L’héroïne trouve des témoignages des vies passées. Très souvent des destins brisés où elle parvient à se reconnaître. Sans doute par cette obstination à placer la génération au cœur de leur narration. Des histoires sombres, décrites avec cette irrécupérable distance des années. La combler serait un mensonge mais aurait, qui sait, rendu plus sympathique les personnages évoqués au fil de ce roman d’une lecture prenante. Sans doute serait-ce surtout alors céder aux sirènes de la reconstitution historique. Malgré un style dépouillée, soulignons que Groff est avant tout un écrivain.
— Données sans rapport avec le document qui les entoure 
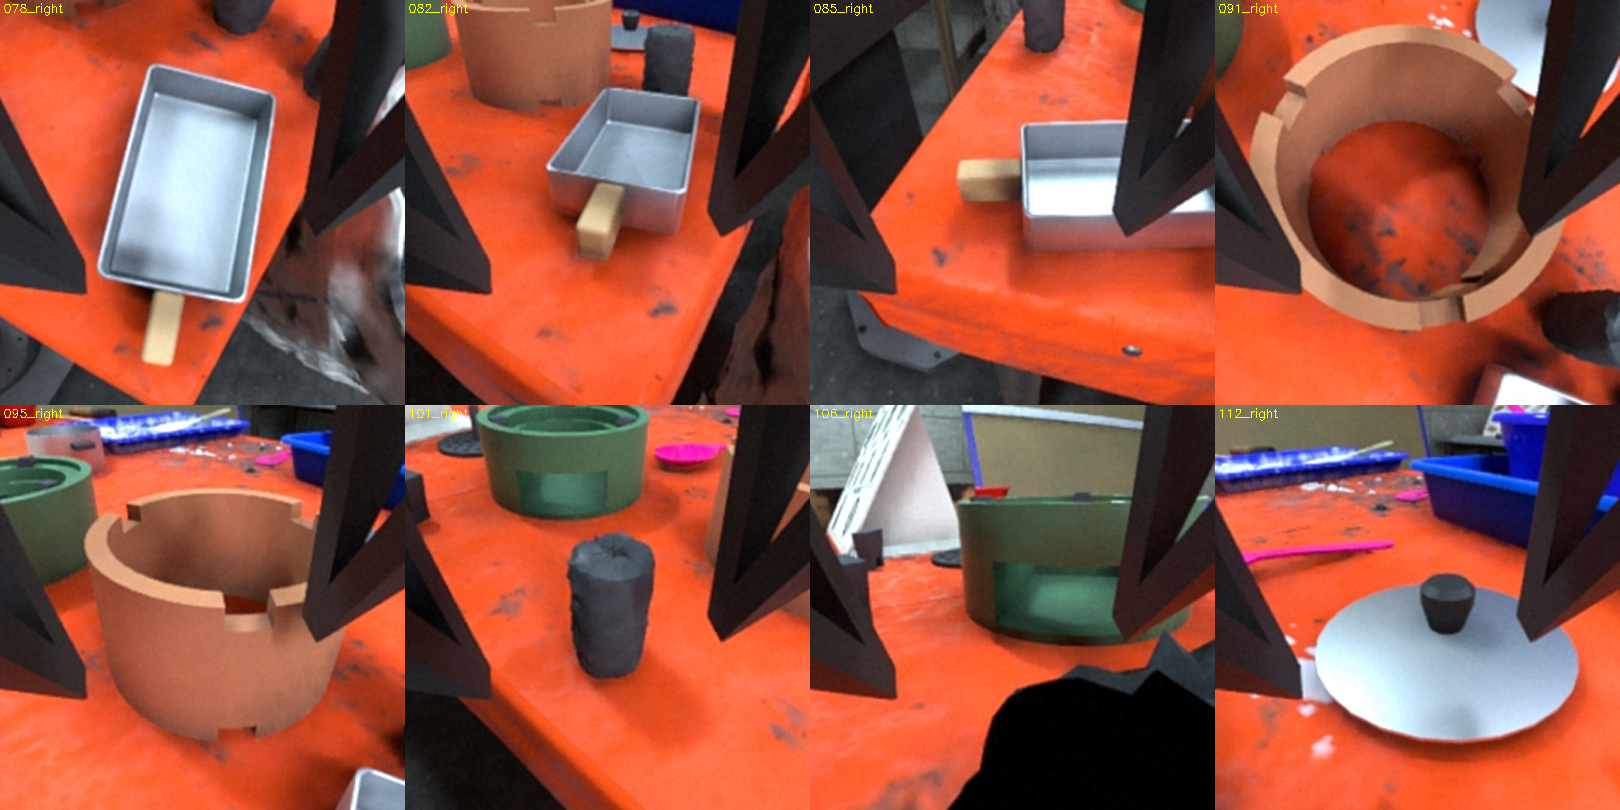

Son attention aux mots laisse surgir un personnage par la rémanence d’une expression. Ainsi Sarah Franklin Upton est poursuivie par la voix de cette petite « fille stridente ». Sa folie est rendue par les interruptions pratiquées, peut-être, par la narratrice.

Au fond, la réussite d’un roman ne se jauge-t-elle pas essentiellement face à la conception qu’en avait son auteur. Groff assume que son récit ne soit que « lambeaux, comme nous apparaît le monde nocturne, étrange dans la traînée sèches de la lumières des éclairs. » Dans tout Les monstres de Templeton flotte une sourde angoisse très Nouvelle-Angleterre. Un hommage à l’évidence aux mythes de l’Amérique, à sa mise en récit. In fine, Lauren Groff y trouve même une façon, assez ironique, de déjouer la reconnaissance autobiographique. La seule question de ce roman (de tous ?) est d’envisager ce qui survit de nous. Groff déplace le problème assez subtilement en le posant en termes de génération : qu’est-ce qui se transmet d’une mère à sa fille ? la branche illégitime, ses créations dévoyées, ne fonde-t-elle pas, la réalité et l’identité de la branche légitime ? Pour revenir à la création littéraire, Groff demande d’ailleurs ce qui se retrouve véritablement d’un auteur dans ses textes. Pour retrouver son père, elle relit les romans du romancier mythique et masquée dont le père a créé la ville. Elle s’autorise alors à d’aventureuses déductions.

La lecture très plaisante de ce livre invite en tout cas à désirer continuer à découvrir l’œuvre de cette romancière dont les romans ne se ressemble pas. Hormis leur récurrente et anecdotique évocation de Nantes.